Updated on: 23 November,2025 08:01 AM IST  |  Mumbai
Tanisha Banerjee | mailbag@mid-day.com

It’s Men’s Health Awareness Month, and we thought it was a good time to ask why, in 2025, men are still using the Internet to abuse and attack women who deviate from the traditional norms of ‘what a woman should behave like’

What’s hurting the men behind the handles on social media?

The 1 per cent of online harassment that Sohini Bhattacharya has been consistently facing. Imaging/pramod mahajan

The night the threats began, Sohini Bhattacharya hadn’t posted anything provocative. She had shared a tender moment from her wedding — she and her husband tying mangalsutra bracelets instead of necklaces. A small gesture of equality, you may say.
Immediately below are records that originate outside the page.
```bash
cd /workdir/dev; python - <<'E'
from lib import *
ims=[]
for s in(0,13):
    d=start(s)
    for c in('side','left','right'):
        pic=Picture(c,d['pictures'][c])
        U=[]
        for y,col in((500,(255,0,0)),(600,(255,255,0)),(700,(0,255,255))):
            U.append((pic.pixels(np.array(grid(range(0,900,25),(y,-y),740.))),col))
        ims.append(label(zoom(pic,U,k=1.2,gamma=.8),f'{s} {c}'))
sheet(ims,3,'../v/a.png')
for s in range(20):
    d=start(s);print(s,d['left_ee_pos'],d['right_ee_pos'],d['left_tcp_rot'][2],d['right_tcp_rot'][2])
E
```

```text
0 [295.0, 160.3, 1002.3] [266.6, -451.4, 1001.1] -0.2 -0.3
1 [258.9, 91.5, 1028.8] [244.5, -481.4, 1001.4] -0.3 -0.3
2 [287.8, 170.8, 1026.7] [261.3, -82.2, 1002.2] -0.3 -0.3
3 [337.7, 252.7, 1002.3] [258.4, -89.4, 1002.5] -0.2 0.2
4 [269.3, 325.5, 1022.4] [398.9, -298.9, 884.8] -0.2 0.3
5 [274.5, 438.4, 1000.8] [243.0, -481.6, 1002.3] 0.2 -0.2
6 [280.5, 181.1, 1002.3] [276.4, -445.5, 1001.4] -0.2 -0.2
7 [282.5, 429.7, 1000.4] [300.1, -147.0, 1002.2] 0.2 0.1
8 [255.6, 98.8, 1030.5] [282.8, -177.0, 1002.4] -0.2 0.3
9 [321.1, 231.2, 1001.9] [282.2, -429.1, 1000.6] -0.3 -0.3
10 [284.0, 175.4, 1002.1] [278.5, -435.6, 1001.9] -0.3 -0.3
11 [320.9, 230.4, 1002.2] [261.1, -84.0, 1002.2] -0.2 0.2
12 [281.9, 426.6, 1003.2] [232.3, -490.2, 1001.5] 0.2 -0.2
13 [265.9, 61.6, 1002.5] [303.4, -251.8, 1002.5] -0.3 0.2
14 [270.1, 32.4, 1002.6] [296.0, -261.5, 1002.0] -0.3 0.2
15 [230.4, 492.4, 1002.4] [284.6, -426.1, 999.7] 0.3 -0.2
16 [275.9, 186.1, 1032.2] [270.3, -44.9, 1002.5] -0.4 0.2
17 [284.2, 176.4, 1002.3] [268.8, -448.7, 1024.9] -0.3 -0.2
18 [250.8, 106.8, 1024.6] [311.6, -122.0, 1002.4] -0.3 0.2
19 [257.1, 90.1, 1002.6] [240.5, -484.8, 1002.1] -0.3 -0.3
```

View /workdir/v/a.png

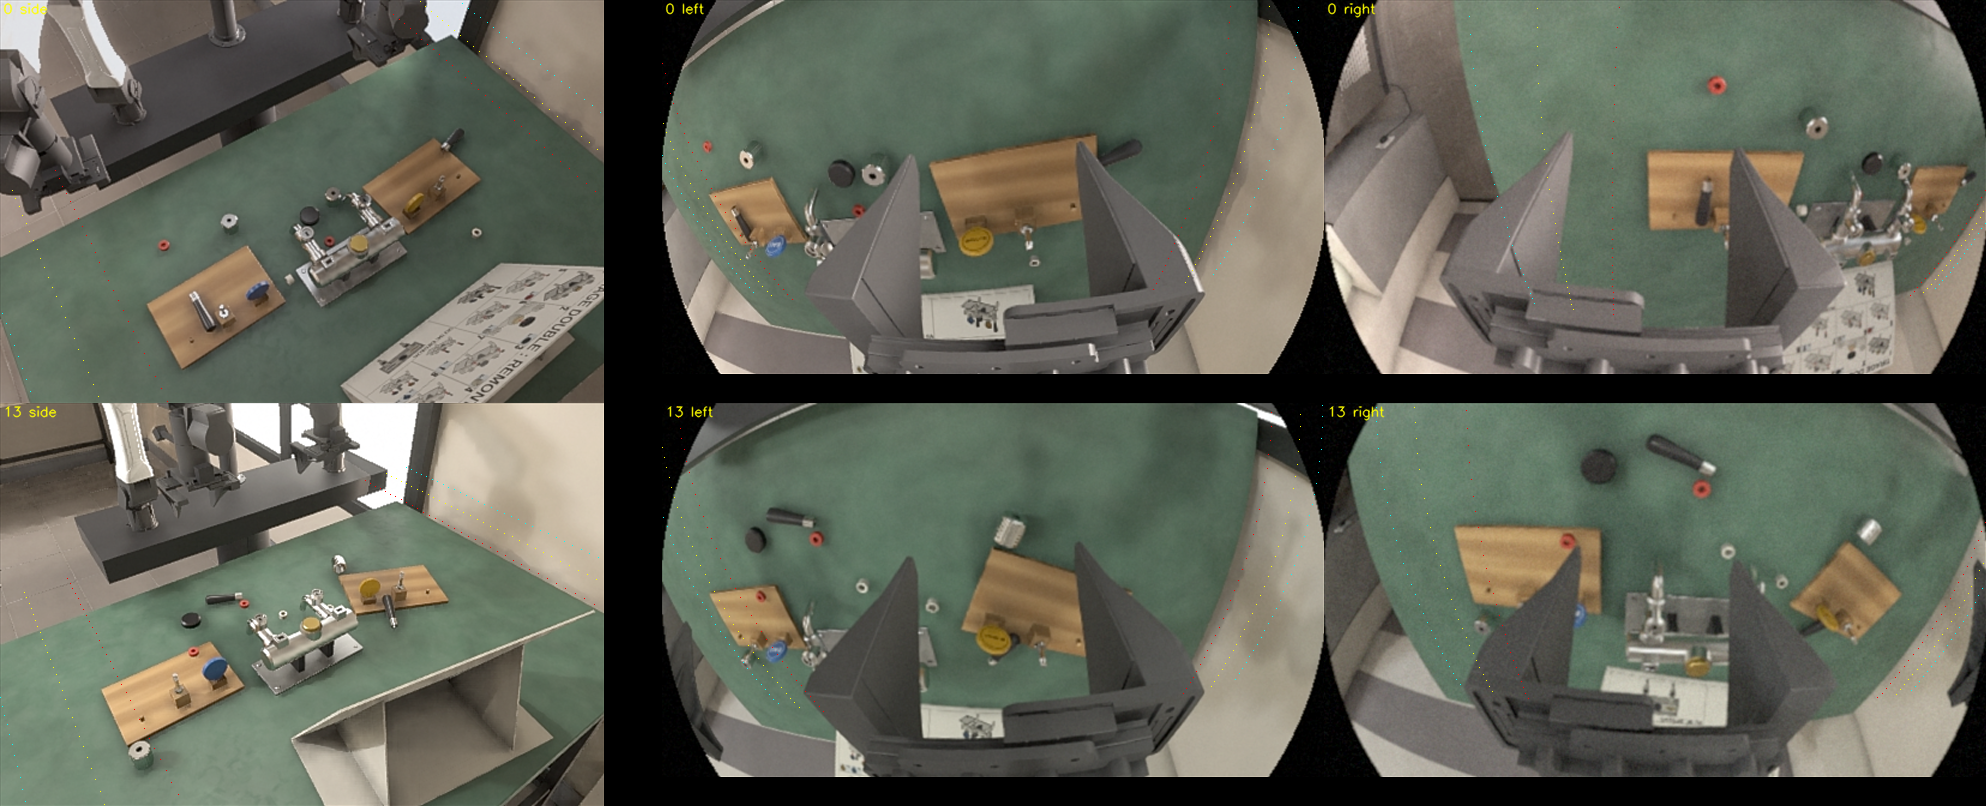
The comments that followed were vicious. “I hope the man gets pregnant,” “Simp,” “Is your husband getting pegged by you?”

Bhattacharya creates women’s health content, using makeup as a gentle entry point into heavy subjects. The more she challenged cultural myths, the uglier the reactions grew. A video on the history of the blouse brought a wave of slurs. “People made horrible comments. Called me r**di, so many Bengali slurs as well since I am a Bengali,” she says. One message read, “Tumhare jaise humare yaha hote toh ab tak gaadh diye jate (If women like you existed where I’m from, you’d be buried alive).” Even saying these words made her cringe at herself. But her online abusers weren’t cringing.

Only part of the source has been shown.